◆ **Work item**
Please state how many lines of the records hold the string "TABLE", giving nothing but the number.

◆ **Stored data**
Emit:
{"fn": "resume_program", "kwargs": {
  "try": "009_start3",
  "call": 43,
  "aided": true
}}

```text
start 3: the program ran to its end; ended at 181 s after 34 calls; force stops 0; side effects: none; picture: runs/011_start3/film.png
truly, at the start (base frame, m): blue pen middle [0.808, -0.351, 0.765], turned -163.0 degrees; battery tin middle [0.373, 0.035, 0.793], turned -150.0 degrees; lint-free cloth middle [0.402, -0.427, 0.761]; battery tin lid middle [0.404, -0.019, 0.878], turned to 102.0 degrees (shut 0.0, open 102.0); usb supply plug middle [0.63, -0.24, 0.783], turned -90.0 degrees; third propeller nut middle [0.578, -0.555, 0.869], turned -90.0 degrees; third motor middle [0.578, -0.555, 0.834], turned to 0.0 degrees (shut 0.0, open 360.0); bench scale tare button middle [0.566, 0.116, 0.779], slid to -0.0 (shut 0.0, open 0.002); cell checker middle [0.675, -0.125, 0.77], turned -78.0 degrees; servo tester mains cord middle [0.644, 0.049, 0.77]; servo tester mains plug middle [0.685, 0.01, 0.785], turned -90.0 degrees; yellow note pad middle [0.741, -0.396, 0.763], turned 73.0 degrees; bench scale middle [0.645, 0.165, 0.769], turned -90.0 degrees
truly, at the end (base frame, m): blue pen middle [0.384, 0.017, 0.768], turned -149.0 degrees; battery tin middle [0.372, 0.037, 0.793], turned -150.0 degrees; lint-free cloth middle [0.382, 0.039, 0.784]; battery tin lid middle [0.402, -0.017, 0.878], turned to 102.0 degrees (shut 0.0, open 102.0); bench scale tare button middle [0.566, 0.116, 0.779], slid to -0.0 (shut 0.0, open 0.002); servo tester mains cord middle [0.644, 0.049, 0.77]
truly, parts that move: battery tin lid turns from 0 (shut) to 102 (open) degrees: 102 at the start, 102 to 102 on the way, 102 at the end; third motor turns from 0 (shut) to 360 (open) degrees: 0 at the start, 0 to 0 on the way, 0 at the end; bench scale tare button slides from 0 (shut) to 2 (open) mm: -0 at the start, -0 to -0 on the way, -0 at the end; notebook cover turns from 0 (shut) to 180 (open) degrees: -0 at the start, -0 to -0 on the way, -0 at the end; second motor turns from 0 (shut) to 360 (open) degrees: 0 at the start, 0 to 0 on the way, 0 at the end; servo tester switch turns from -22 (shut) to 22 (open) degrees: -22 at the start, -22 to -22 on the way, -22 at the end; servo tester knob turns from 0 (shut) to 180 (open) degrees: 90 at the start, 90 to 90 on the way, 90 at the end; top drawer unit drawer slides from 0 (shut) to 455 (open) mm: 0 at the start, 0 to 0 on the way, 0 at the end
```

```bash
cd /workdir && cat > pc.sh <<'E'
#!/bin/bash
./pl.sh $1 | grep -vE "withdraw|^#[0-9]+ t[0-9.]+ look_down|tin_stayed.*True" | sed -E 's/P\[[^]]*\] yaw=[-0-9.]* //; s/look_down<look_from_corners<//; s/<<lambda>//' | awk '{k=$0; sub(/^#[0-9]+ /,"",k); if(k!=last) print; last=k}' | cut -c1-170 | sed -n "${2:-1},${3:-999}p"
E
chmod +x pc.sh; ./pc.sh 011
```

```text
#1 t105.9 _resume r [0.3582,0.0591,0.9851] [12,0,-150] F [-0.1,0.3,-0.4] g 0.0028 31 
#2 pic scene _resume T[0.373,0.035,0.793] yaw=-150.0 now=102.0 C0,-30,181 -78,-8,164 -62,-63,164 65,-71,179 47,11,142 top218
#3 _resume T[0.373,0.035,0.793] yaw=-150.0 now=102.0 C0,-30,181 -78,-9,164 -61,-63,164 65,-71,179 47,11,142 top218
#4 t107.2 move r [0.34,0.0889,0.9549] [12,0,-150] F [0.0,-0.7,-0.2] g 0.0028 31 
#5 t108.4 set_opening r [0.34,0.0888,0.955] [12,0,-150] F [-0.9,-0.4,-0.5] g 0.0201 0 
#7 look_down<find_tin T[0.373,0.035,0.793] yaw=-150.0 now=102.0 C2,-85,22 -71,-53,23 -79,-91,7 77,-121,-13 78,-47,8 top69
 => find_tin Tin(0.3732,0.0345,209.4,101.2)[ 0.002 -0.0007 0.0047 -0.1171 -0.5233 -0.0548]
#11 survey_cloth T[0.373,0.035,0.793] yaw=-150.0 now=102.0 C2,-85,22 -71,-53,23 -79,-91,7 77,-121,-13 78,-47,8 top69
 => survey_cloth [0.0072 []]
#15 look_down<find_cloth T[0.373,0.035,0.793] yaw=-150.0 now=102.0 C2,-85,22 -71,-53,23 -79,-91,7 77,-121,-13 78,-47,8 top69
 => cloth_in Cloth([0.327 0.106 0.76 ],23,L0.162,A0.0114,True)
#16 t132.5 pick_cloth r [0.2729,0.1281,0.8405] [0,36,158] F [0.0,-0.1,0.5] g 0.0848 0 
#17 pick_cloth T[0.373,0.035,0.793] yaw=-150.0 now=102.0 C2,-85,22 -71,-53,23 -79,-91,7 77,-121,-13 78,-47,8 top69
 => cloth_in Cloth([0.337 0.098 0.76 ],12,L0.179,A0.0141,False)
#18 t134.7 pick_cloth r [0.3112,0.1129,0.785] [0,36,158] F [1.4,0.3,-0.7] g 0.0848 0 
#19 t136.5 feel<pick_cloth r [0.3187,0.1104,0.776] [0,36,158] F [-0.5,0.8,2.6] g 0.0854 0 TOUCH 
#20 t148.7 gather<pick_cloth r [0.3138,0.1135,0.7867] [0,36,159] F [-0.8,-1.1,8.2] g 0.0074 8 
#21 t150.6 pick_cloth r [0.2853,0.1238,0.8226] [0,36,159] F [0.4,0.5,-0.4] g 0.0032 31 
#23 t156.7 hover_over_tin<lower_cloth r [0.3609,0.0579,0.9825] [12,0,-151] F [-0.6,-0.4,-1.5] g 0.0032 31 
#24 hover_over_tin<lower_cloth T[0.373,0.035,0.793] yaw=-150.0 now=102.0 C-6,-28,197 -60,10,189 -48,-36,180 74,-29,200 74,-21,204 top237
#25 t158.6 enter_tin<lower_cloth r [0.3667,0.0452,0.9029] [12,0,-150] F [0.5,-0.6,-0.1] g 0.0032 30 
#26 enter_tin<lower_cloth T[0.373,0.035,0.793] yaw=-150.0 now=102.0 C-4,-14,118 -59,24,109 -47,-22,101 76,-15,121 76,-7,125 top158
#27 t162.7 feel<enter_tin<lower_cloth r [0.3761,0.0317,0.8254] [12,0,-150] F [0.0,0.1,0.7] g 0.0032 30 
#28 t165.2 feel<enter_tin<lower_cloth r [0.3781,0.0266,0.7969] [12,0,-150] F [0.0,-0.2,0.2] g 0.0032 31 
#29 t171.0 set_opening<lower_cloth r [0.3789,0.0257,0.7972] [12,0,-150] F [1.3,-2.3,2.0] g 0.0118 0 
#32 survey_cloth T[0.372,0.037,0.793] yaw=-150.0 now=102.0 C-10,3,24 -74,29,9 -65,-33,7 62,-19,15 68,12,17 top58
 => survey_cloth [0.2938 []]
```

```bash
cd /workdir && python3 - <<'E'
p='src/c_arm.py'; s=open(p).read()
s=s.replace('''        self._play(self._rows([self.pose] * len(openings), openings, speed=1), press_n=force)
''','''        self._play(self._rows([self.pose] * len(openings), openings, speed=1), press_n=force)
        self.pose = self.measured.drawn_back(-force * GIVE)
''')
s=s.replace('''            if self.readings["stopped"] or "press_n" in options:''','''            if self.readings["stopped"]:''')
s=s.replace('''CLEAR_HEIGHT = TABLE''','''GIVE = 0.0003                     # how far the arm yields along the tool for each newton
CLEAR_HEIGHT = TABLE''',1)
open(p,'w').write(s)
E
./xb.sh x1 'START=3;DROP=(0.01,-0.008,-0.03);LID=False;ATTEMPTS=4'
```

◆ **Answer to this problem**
2